“SCHWIMMFLÜGERL” FÜR DEN LEOPARD

23. Dezember 2011

BUNDESHEER, NEWS

Kampfpanzer Leopard 2A4 auf der 60 Tonnen FähreKampfpanzer Leopard 2A4 auf der 60 Tonnen Fähre über die Drau © Bundesheer

Bundesheer-Premiere bei der Übung “Decisive Engagement 2011” (deutsch: Entscheidungskampf). Erstmals wurde ein 55 Tonnen schwerer Kampfpanzer Leopard 2A4 mit einer 60 Tonnen Fähre über einen Fluss gesetzt. Die 60 Tonnen Fähre wurde aus Alu-Brückengerät zusammengestellt und von zwei Schubbooten über die Drau bewegt.

“Natürlich war ich etwas angespannt, aber aufgrund meines gut ausgebildeten und funktionierenden Teams konnten alle vier ‘Leos’ ohne Probleme über die Drau transportiert werden”, so Fährenkommandant Vizeleutnant Johann Richter.

Die vier Kampfpanzer des Panzerbataillons 14 aus Wels bildeten die “Eiserne Faust” der Task Force 25. Dieser schnellen Eingreiftruppe, die im Kern vom Klagenfurter Jägerbataillon 25 gestellt wurde, wurden für die Übung neben den Leoparden auch zwei Mannschaftstransportpanzer Pandur A1 vom Jägerbataillon 17 aus Strass zugeteilt.
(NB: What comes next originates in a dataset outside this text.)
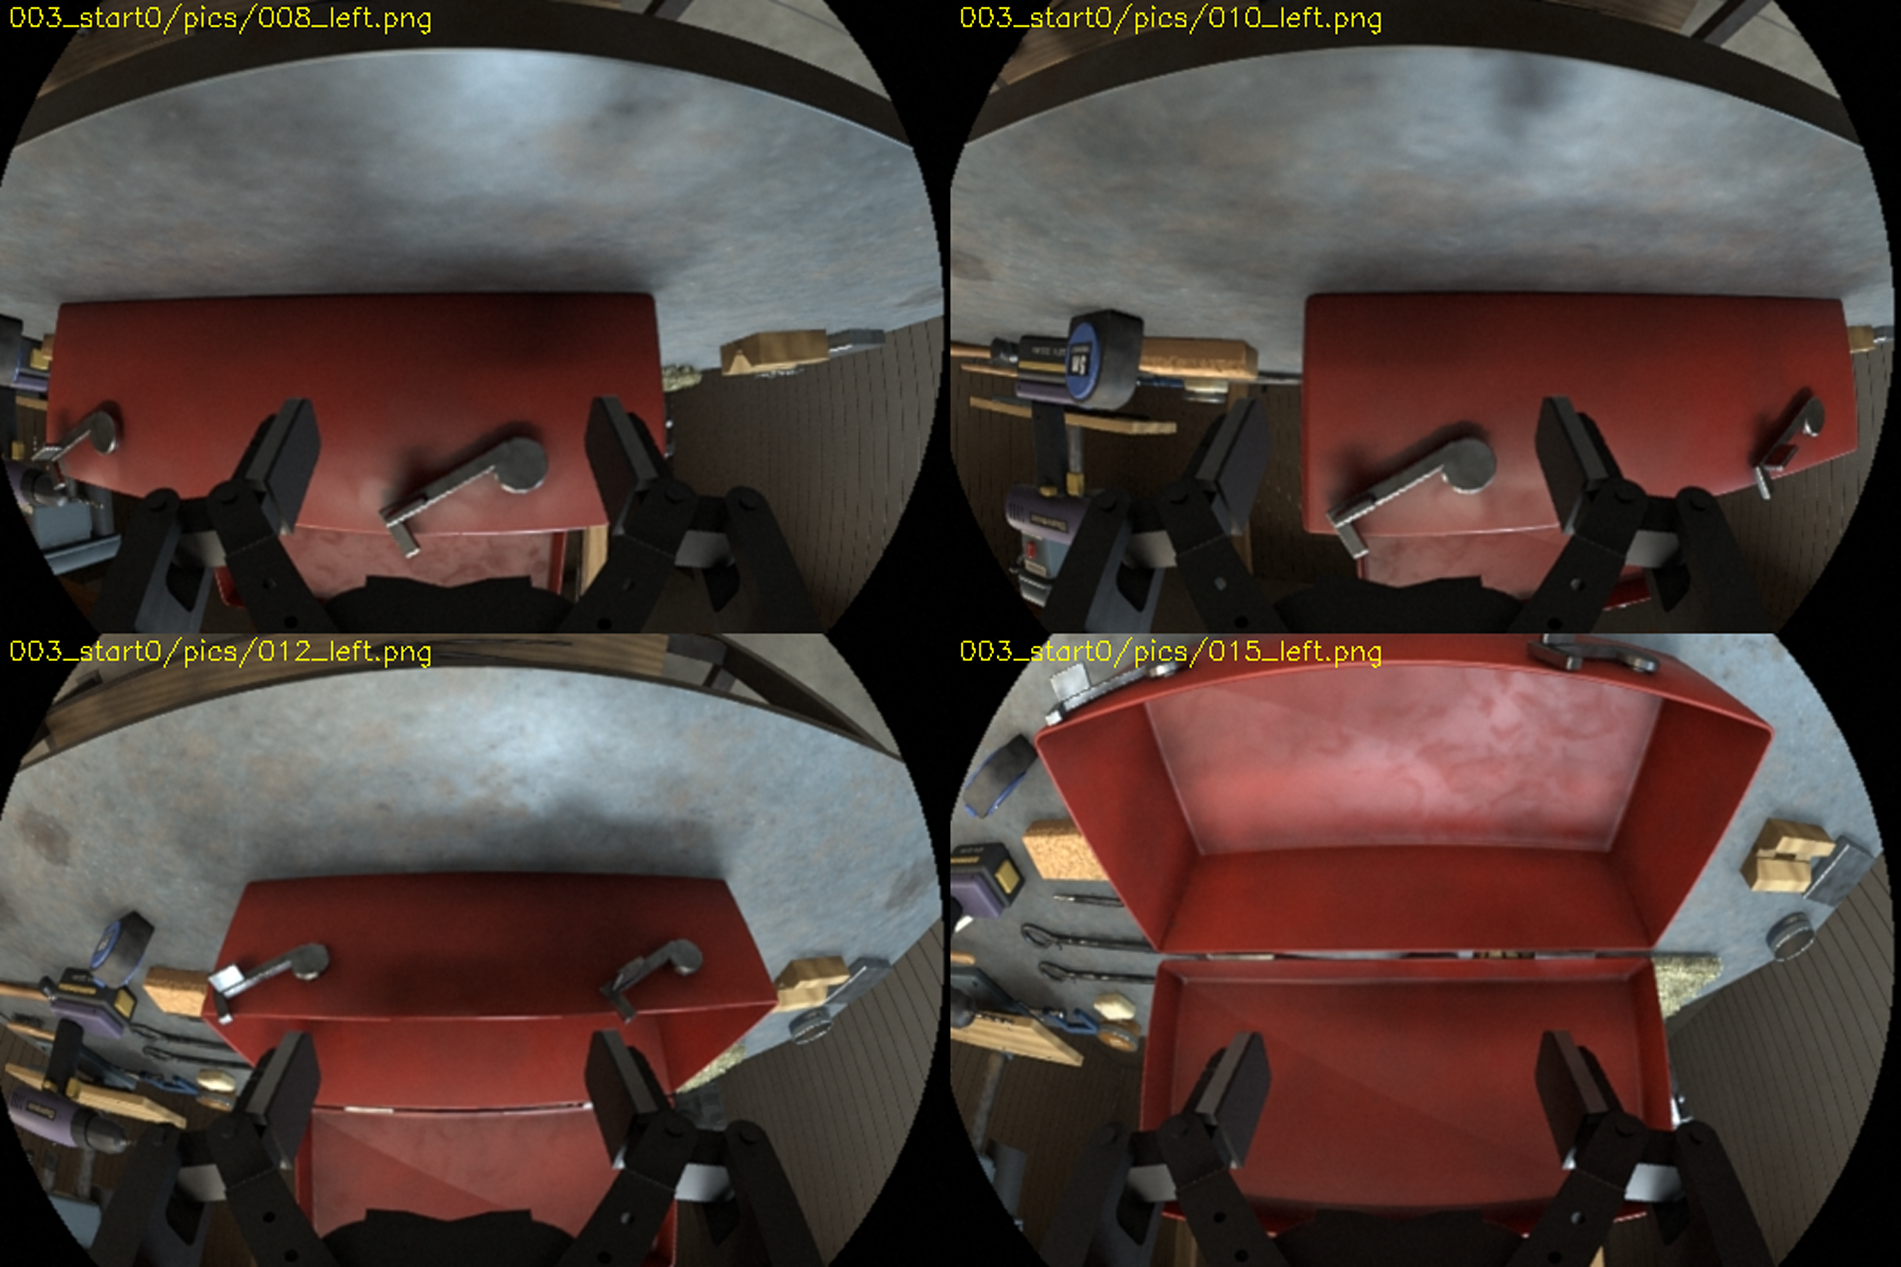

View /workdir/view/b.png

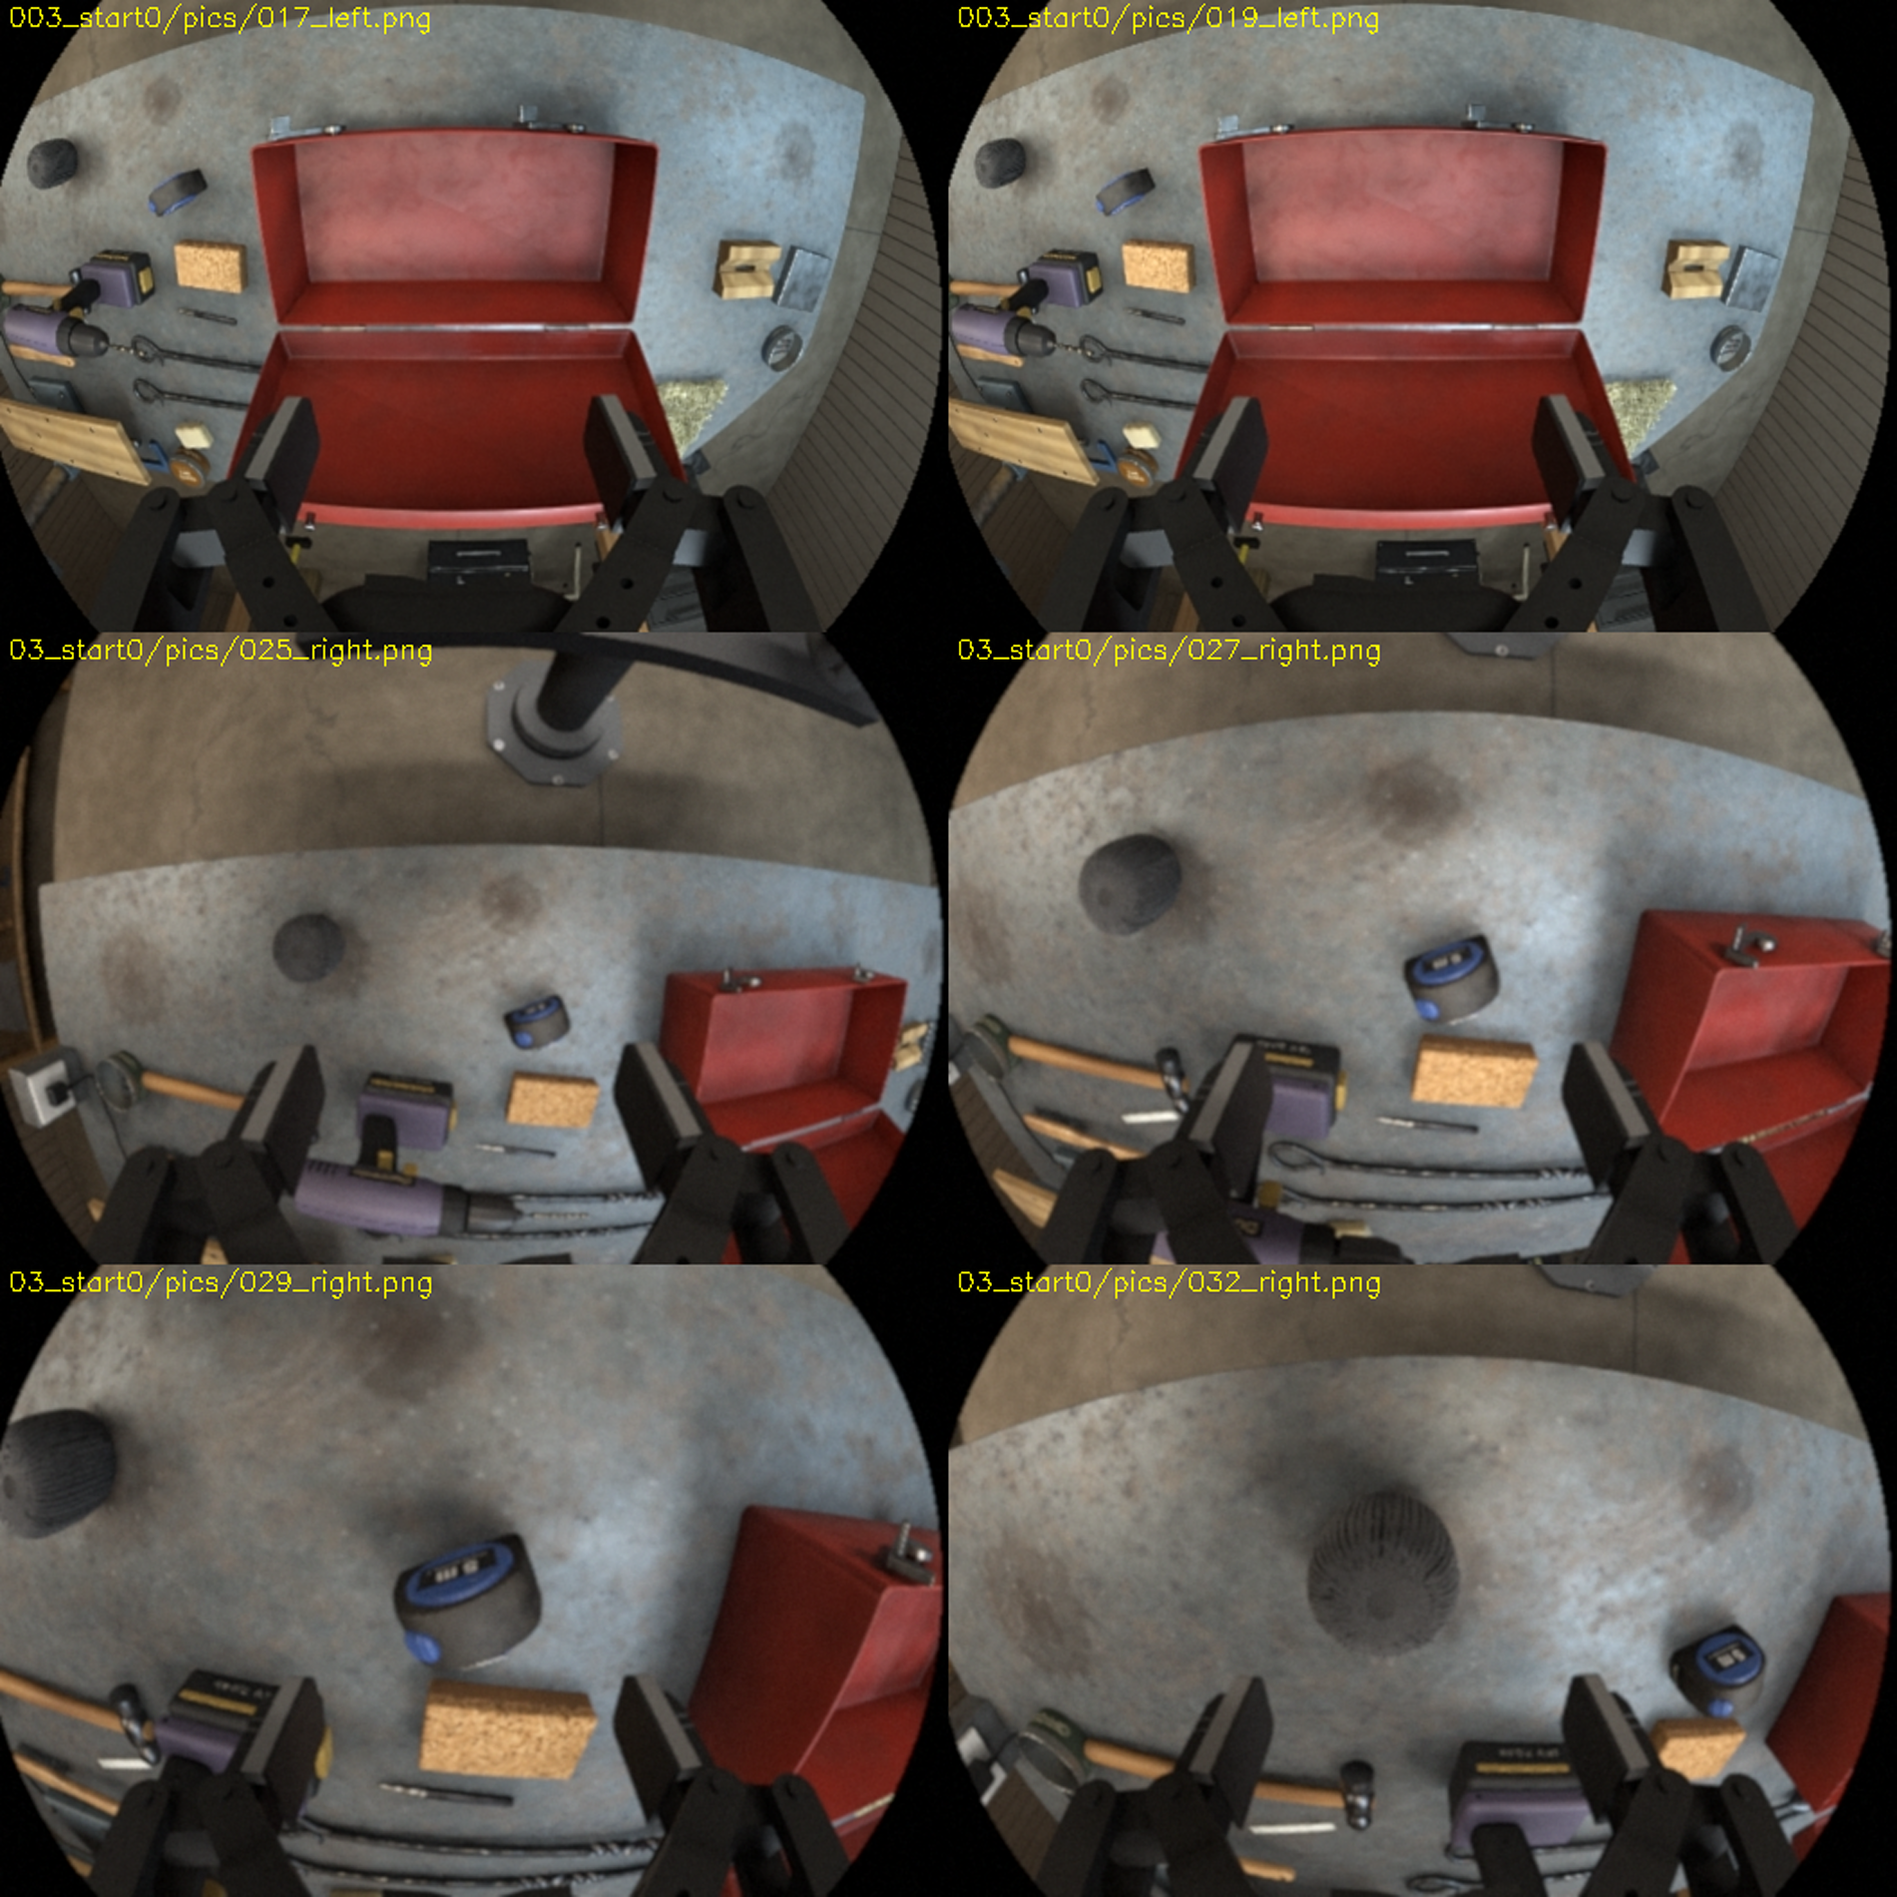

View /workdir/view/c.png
Da eine fiktive Extremistengruppe im Übungsszenario die einzig verfügbare Brücke über die Drau gesprengt hatte, musste die Task Force Pionierelemente anfordern, um in den Einsatzraum zu gelangen. Das Pionierbataillon 1 aus Villach erhielt den Auftrag, rasch eine 60 Tonnen Fähre zusammenzustellen sowie eine 115 Meter lange Schwimmbrücke über den Fluss zu errichten.
Ganze 14 Jahre hat es gedauert, bis man auf die Idee kam, einem Leoparden “Schwimmflügerl” anzulegen.

Insgesamt 114 Kampfpanzer Leopard 2A4 wurden ab 1997 vom Bundesheer gebraucht von der niederländischen Armee übernommen. Seither bilden sie den harten Kern der Landstreitkräfte des Bundesheeres. Wie berichtet wurden im November 2011 Pläne bekannt, 58 Stück der Kampfpanzer zu verkaufen.